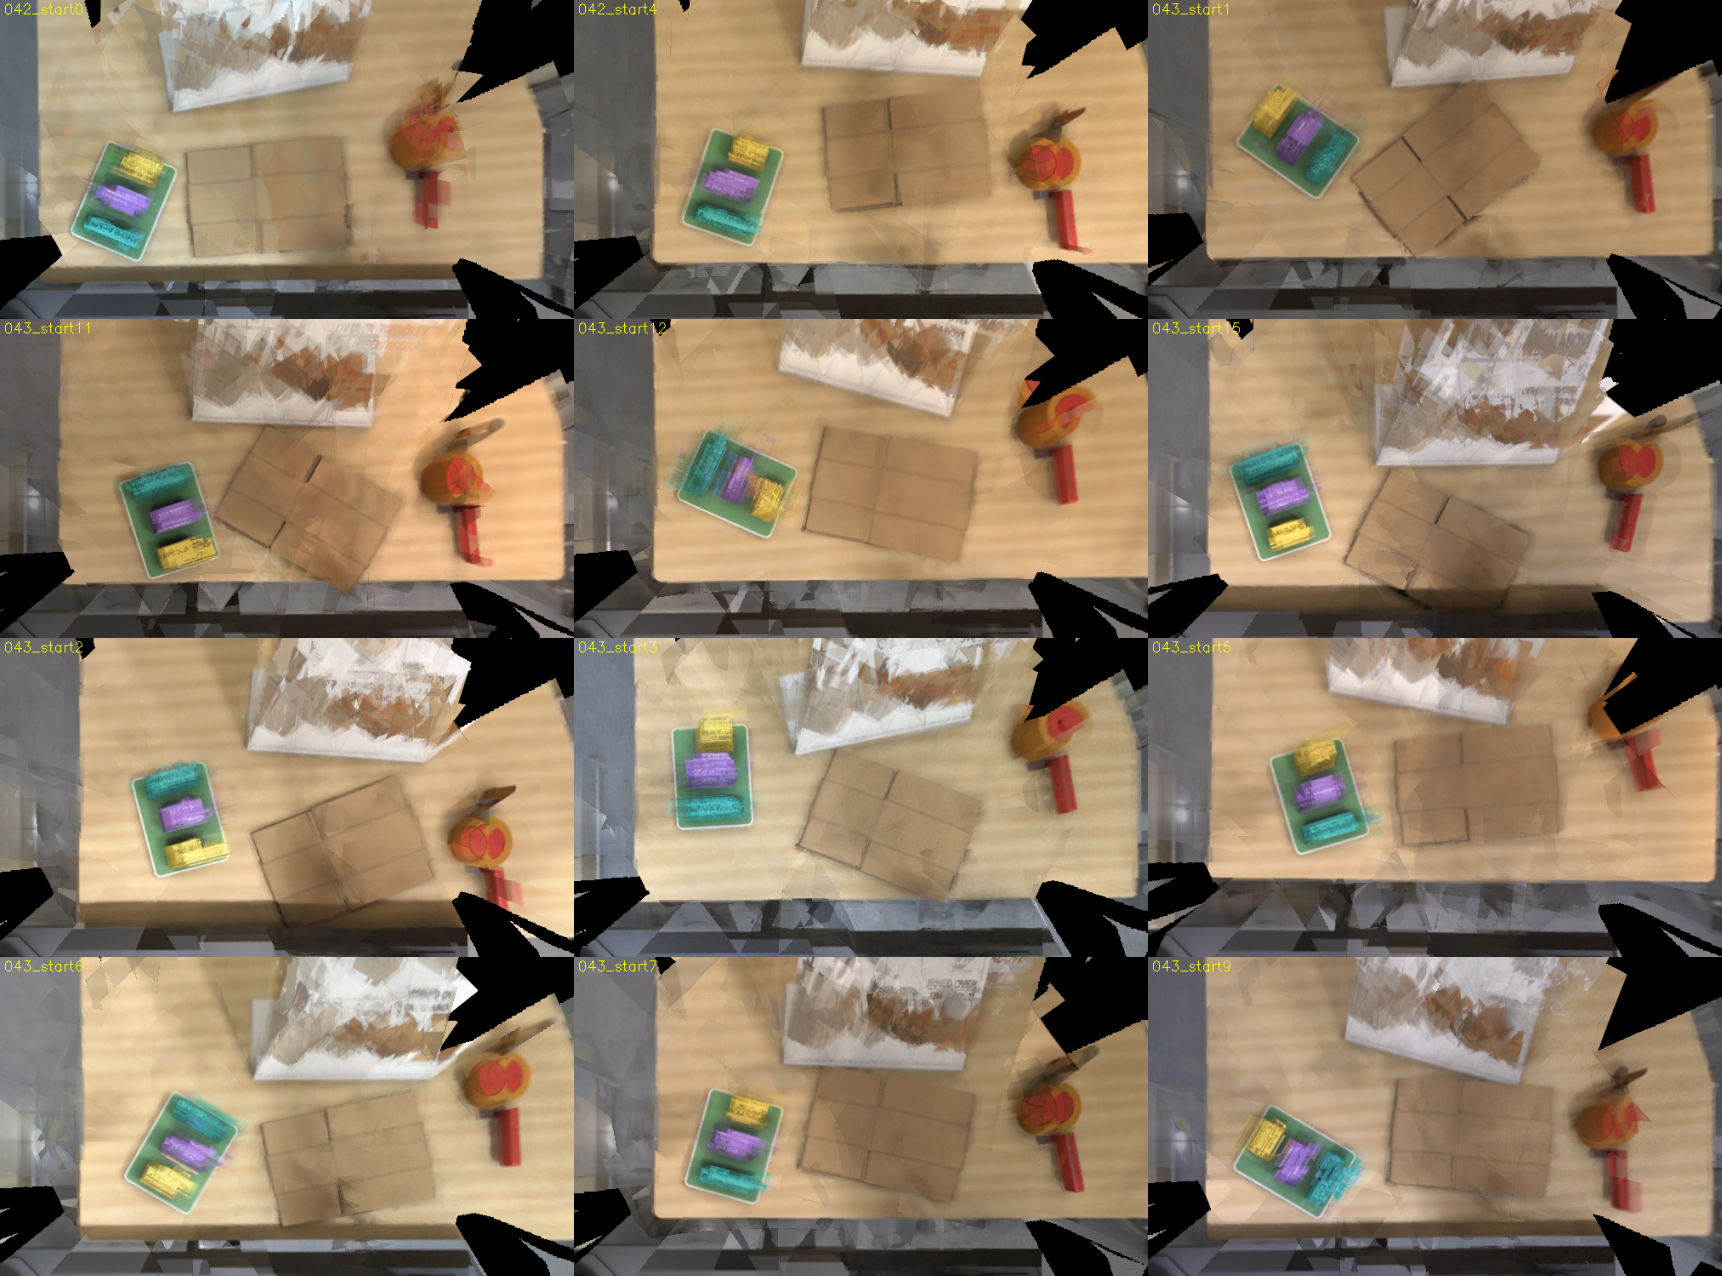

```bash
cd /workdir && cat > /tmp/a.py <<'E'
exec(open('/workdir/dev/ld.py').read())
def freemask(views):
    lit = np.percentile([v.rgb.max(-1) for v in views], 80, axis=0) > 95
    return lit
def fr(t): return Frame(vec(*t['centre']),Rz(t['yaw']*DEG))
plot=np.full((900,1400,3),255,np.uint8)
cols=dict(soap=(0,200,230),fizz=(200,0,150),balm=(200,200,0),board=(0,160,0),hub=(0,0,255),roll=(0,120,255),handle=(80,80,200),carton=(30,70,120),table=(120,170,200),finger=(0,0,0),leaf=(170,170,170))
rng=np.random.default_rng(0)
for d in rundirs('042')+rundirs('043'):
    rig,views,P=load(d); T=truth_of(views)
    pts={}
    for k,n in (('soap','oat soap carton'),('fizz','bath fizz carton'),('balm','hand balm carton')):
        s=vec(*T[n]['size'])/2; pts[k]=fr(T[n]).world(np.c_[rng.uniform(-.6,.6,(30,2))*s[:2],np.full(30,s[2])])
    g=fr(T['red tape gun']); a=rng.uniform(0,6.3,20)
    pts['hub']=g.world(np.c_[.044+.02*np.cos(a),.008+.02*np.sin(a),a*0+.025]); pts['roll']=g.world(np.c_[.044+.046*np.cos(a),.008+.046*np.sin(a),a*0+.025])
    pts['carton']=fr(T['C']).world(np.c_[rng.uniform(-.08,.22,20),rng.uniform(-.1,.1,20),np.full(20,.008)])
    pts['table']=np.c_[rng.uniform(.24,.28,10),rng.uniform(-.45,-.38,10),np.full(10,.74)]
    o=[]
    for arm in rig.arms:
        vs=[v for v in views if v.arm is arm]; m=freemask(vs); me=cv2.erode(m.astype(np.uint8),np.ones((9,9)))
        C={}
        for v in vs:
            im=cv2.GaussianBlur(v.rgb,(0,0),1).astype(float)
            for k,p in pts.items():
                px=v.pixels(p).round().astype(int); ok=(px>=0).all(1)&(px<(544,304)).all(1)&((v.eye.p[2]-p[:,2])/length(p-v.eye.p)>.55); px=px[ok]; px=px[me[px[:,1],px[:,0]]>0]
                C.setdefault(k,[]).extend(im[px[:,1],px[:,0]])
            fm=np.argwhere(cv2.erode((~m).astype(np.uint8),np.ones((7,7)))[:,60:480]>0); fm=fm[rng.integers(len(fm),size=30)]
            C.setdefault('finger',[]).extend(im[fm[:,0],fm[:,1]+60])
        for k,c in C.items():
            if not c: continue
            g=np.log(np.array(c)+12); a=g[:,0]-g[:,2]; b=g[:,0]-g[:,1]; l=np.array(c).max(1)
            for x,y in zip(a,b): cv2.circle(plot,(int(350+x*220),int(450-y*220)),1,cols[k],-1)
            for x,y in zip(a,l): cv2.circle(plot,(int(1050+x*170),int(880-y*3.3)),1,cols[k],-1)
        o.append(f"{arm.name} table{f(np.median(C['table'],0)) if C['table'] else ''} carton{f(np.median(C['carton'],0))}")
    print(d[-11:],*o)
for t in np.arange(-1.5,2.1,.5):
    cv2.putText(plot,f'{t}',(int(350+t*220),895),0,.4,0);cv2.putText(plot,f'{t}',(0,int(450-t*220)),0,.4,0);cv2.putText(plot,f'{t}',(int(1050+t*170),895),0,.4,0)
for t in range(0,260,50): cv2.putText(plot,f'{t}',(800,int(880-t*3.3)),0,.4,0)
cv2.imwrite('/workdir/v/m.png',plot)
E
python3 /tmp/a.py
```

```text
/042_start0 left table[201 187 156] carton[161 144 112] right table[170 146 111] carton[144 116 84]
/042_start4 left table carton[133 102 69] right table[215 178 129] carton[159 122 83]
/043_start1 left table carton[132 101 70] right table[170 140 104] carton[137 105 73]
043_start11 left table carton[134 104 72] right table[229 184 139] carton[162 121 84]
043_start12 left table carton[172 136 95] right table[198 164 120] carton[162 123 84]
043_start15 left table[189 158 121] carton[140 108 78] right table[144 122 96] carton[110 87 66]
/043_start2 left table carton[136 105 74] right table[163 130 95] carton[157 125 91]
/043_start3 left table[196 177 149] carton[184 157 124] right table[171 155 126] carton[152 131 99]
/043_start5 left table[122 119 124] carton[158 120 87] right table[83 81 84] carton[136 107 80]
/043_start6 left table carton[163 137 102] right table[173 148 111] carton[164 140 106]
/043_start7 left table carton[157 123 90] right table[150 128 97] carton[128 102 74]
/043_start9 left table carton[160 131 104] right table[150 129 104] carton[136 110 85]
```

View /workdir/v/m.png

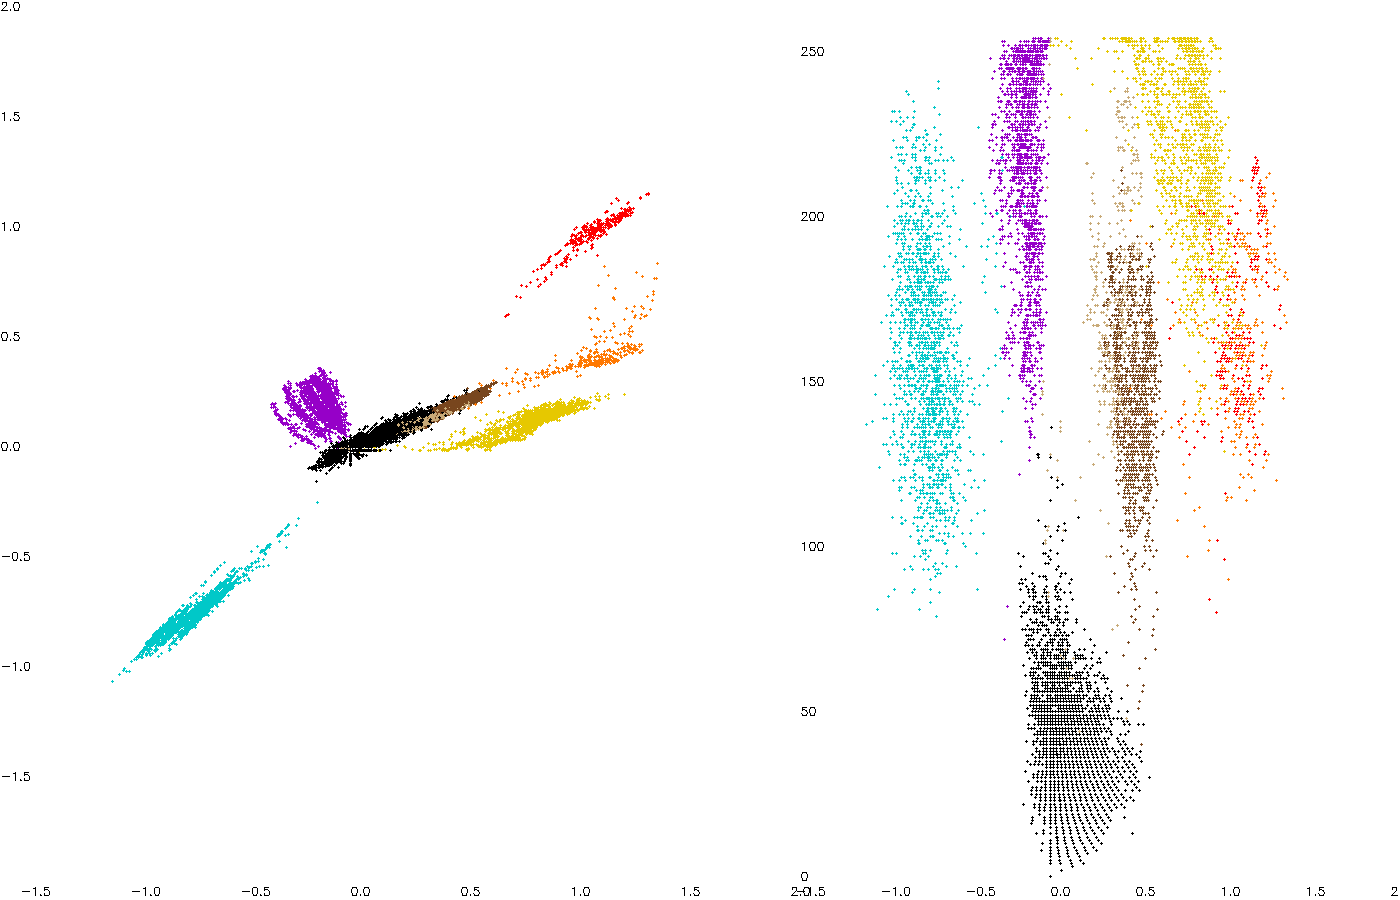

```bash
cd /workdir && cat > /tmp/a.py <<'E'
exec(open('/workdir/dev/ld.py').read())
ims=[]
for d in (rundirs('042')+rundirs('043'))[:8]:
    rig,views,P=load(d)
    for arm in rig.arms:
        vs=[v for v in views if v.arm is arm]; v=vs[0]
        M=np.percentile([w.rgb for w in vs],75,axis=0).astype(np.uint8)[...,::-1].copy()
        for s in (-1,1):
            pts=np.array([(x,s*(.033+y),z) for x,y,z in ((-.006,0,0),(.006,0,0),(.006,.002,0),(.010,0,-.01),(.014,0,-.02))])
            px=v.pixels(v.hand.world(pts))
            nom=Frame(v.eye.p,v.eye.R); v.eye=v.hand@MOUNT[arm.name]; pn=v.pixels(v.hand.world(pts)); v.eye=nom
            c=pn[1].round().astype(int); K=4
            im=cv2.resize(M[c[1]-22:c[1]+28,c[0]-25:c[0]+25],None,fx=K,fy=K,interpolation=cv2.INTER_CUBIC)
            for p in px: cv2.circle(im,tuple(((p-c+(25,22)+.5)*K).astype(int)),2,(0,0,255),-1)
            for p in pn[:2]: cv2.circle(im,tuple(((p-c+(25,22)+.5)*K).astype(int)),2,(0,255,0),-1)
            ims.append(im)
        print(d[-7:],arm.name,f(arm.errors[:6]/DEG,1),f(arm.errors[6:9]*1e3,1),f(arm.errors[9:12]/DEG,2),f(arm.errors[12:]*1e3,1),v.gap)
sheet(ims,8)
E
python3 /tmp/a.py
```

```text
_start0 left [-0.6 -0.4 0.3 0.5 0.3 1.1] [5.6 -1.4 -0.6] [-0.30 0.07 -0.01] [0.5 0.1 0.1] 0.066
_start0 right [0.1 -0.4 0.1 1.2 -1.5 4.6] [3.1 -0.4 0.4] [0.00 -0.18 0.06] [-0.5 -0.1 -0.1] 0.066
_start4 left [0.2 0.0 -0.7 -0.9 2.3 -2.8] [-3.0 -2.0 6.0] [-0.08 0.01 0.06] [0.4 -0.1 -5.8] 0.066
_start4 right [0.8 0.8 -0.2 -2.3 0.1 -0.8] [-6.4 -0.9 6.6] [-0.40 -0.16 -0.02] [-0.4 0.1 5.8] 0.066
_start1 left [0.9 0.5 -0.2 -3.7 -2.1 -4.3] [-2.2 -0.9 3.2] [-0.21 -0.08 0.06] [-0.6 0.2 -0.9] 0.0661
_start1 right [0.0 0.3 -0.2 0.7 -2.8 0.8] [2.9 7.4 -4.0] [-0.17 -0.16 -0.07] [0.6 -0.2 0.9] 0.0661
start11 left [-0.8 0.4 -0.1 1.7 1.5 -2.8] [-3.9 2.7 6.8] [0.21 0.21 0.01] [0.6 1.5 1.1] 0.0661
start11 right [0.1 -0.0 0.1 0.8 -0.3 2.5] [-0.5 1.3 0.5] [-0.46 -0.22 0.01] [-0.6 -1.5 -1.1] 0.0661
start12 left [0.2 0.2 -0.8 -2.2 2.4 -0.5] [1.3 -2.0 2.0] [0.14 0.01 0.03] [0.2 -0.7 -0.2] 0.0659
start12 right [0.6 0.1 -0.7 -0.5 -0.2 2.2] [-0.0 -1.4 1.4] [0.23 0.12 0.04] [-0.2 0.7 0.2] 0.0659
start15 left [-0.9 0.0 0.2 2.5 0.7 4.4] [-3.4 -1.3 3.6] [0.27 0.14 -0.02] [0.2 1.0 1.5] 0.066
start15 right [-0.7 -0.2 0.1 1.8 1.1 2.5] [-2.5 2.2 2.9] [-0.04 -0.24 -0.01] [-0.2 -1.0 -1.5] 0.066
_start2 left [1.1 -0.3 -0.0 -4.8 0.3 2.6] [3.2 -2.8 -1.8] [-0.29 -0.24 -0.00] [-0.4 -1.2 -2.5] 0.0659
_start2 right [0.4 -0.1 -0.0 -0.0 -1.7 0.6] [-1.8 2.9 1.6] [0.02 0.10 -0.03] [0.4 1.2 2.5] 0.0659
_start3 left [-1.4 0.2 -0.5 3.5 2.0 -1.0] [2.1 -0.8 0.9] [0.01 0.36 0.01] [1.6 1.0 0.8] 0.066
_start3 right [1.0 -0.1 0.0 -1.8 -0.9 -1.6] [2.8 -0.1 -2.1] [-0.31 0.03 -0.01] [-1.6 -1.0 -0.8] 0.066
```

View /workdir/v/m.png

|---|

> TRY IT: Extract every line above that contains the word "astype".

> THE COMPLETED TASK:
        vs=[v for v in views if v.arm is arm]; m=freemask(vs); me=cv2.erode(m.astype(np.uint8),np.ones((9,9)))
            im=cv2.GaussianBlur(v.rgb,(0,0),1).astype(float)
                px=v.pixels(p).round().astype(int); ok=(px>=0).all(1)&(px<(544,304)).all(1)&((v.eye.p[2]-p[:,2])/length(p-v.eye.p)>.55); px=px[ok]; px=px[me[px[:,1],px[:,0]]>0]
            fm=np.argwhere(cv2.erode((~m).astype(np.uint8),np.ones((7,7)))[:,60:480]>0); fm=fm[rng.integers(len(fm),size=30)]
        M=np.percentile([w.rgb for w in vs],75,axis=0).astype(np.uint8)[...,::-1].copy()
            c=pn[1].round().astype(int); K=4
            for p in px: cv2.circle(im,tuple(((p-c+(25,22)+.5)*K).astype(int)),2,(0,0,255),-1)
            for p in pn[:2]: cv2.circle(im,tuple(((p-c+(25,22)+.5)*K).astype(int)),2,(0,255,0),-1)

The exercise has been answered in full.